Никто не остановил меня, и я ушла, давясь своей злостью. Мне некуда было идти, и я бездумно шаталась по узким улицам. Когда ноги начинали уставать, я заходила в церковь — не помолиться, нет, — но посидеть на церковной скамье. Вокруг меня была пустота, и никто не заговаривал со мной, как будто меня не существовало вовсе.
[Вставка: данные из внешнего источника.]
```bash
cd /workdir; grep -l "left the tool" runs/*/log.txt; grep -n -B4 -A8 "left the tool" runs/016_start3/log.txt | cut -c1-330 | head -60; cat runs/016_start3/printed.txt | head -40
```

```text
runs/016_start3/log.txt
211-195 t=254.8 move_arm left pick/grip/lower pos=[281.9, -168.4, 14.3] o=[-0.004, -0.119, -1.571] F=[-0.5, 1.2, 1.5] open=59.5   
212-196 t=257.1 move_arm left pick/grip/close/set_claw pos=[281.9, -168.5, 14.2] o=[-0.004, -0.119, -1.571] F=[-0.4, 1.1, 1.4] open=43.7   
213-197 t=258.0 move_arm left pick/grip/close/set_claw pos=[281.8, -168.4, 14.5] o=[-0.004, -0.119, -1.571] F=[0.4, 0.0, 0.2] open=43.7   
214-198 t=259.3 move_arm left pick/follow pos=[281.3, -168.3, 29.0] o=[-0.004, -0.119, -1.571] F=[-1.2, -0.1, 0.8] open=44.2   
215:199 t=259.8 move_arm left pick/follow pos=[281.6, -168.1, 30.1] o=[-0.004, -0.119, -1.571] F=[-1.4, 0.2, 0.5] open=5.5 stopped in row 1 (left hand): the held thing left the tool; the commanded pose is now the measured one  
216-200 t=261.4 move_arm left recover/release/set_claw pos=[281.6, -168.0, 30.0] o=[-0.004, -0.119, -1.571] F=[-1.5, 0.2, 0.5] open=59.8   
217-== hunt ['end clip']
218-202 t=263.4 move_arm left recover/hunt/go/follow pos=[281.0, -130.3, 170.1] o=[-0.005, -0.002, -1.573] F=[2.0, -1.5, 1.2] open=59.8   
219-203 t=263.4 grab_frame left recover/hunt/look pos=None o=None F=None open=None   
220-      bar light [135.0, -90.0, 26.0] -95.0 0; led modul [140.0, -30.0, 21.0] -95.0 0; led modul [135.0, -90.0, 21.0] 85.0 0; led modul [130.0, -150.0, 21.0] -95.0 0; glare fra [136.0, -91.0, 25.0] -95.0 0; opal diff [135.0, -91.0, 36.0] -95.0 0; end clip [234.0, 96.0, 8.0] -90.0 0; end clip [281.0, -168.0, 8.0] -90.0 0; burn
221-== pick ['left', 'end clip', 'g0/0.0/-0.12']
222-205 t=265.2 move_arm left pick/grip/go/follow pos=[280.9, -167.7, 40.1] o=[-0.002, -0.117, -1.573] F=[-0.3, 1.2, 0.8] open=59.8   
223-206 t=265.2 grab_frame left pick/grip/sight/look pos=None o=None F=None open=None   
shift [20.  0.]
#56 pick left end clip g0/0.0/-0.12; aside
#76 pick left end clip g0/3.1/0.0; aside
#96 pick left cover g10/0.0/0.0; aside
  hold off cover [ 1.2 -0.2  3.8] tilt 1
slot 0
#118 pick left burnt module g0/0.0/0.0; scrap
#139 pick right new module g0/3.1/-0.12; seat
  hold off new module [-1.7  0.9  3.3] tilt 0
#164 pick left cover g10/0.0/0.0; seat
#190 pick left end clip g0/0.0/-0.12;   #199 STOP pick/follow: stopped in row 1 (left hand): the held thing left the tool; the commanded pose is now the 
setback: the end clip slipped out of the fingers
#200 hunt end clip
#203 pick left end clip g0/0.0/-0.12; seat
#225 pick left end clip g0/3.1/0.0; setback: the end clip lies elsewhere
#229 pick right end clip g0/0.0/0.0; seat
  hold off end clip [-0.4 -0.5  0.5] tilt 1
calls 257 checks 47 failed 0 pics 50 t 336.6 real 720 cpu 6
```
Галантные разговоры богачей, грубоватые шутки слуг, медовый голос священника, властные возгласы посторониться, пышные процессии знати — все происходило точно за стеклянной стеной, и никому не было до меня дела.
Когда стемнело, я все еще бродила по городу. Единственным моим развлечением было глядеть в окна, пока ставни не закрыли на ночь. Я подглядывала в чужие жизни, и это отвлекало меня от моих злоключений. В аптеке полный, губастый юноша в ночном колпаке заворачивал пилюли особой машинкой: ему было скучно, он поминутно зевал и часто их пересчитывал, будто надеялся, что чудом появится сотня-другая. В богатом доме горели все окна на втором этаже; они были распахнуты настежь, и оттуда доносилась музыка: печальная виола и задумчивая флейта, торжественный клавир и еще какой-то инструмент, которого я никогда не слышала раньше. Ах, эта музыка! Должно быть, она исцелила меня в тот вечер, унесла мою печаль и злость, и мне стало стыдно за себя и за свою натуру, которая никак не давала покоя ни мне, ни окружающим. Я послушала несколько коротких мелодий; перед каждой из них галантный старик и девушка на два голоса рассказывали о чем-то на чужом языке, и после того, как затихала последняя нота, всякий раз слышался шуршащий звук трещоток и хлопки в ладоши. Музыка эта тоже была не для меня — для знати, и, когда на улице проехала карета, я поплелась за ней следом. Мне не хотелось, чтобы меня прогнали, как Еву из рая, когда она взяла запретное; ведь всем известно, что высокое искусство не должно принадлежать таким, как я.
Приличных людей на улице становилось все меньше, и я зашла в первый попавшийся открытый двор. Здесь никого не было, и вдалеке темнел дверной проем. Я отворила незапертую дверь и тихо зашла внутрь, готовая бежать, если меня окрикнут, но кто-то громко, постанывая, храпел в темноте на земляном полу, изрытом крысами, и я наощупь нашла какое-то тряпье, пахнущее песком и кислой гнилью, сгребла его под себя и заснула. Мне казалось, что ночью кто-то ходил и бормотал надо мной, и снилась безумная старуха, раскладывавшая карты при свече, — но была это явь или сон, я не знала.